One more thought. With the tabu search already in place for regression, it wouldn´t be too hard to explore some nonlinear models. You could create temp variables that are products of the original variables, then let the tabu search add or delete these as well. Do you think such an approach would have any merit in this case?
Andrew
@Anonymous I would also like to see how this does compared to the more standard methods. It will take a little effort to implement in this example, though, because these variable selection techniques are not implemented for GAMs (as far as I know). http://www.statmethods.net/stats/regression.html has a nice summary of different methods available for linear models. You are right that the whole point of using a TS is that it will be better than the other methods, so it would be good to have validation. Maybe I could do a comparison for linear models…

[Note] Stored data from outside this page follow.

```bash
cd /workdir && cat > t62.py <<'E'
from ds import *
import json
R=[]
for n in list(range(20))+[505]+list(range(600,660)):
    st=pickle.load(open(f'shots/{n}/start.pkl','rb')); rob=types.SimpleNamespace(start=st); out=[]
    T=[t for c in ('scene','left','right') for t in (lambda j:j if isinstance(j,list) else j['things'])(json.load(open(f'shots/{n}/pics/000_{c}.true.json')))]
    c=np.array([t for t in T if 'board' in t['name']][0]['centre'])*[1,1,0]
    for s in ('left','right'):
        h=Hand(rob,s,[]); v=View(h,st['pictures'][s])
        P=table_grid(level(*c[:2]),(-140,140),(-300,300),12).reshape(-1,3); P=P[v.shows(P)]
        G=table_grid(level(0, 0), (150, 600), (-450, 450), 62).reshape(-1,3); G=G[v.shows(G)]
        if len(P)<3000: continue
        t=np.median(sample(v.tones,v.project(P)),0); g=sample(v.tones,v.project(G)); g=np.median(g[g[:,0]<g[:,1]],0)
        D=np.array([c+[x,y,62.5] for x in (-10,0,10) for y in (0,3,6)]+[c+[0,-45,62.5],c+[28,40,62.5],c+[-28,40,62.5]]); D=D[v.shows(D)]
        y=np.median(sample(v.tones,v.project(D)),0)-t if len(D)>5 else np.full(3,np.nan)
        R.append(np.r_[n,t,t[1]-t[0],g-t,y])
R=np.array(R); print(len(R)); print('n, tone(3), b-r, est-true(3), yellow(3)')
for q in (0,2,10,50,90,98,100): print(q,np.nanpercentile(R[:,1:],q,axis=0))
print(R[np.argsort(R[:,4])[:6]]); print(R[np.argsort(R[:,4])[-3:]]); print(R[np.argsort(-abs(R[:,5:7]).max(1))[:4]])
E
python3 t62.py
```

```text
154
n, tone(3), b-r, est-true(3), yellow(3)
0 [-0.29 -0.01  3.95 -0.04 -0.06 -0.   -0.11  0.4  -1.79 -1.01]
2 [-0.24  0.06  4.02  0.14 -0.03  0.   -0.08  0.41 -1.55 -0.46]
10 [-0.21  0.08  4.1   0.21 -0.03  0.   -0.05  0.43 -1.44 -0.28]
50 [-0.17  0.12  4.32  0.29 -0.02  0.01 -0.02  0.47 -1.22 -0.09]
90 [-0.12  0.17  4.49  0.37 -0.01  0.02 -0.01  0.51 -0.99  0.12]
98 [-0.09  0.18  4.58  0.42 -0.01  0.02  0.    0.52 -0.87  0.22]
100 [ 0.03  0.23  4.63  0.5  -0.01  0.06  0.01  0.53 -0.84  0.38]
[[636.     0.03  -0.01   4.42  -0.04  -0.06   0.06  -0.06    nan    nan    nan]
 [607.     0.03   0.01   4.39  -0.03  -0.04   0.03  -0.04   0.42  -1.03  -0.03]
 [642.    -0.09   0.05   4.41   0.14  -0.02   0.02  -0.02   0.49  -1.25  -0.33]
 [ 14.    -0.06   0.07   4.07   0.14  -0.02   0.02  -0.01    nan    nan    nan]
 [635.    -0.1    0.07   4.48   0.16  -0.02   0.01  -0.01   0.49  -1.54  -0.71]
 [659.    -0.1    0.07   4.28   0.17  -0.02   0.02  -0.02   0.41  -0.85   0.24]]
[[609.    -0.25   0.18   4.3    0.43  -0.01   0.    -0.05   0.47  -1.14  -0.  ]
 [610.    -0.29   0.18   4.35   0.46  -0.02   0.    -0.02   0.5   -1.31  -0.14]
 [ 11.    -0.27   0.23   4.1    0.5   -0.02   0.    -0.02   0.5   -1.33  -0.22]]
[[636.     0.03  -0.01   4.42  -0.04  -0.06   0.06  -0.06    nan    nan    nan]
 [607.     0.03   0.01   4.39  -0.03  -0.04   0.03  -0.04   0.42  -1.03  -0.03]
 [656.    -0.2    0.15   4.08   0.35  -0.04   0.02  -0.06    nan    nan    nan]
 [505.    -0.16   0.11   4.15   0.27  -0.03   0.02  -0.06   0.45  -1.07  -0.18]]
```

I described the meat of the TS algorithm in the post. If you want more info, I found this reference informative http://www.math.ntua.gr/~fouskakis/Publications/4.pdf
Andrew
@anspiess That is probably a good idea. But one reason to use Tabu Search is that it will speed up the time to find the best model. Running it many times will defeat this purpose. Running time for the parameters used was long already because GAMs take longer to train than LMs (~ 9 mins). In terms of better understanding TS, your idea would be useful. For what its worth, I ran it again with a different CV split and the chosen model was the same except it added s(ZN) and removed s(PTRATIO).
anspiess
Might it be feasible to sample training and test set a few hundred times to see how stable variable selection is?
Anonymous
I wonder how this method is better than using F test, t test or information criterion? did you compare tabusearch to other methods (for linear models)? maybe it its faster than standard methods? I would be grateful for answers:) if it its possible maybe you can describe this algorithm more closely.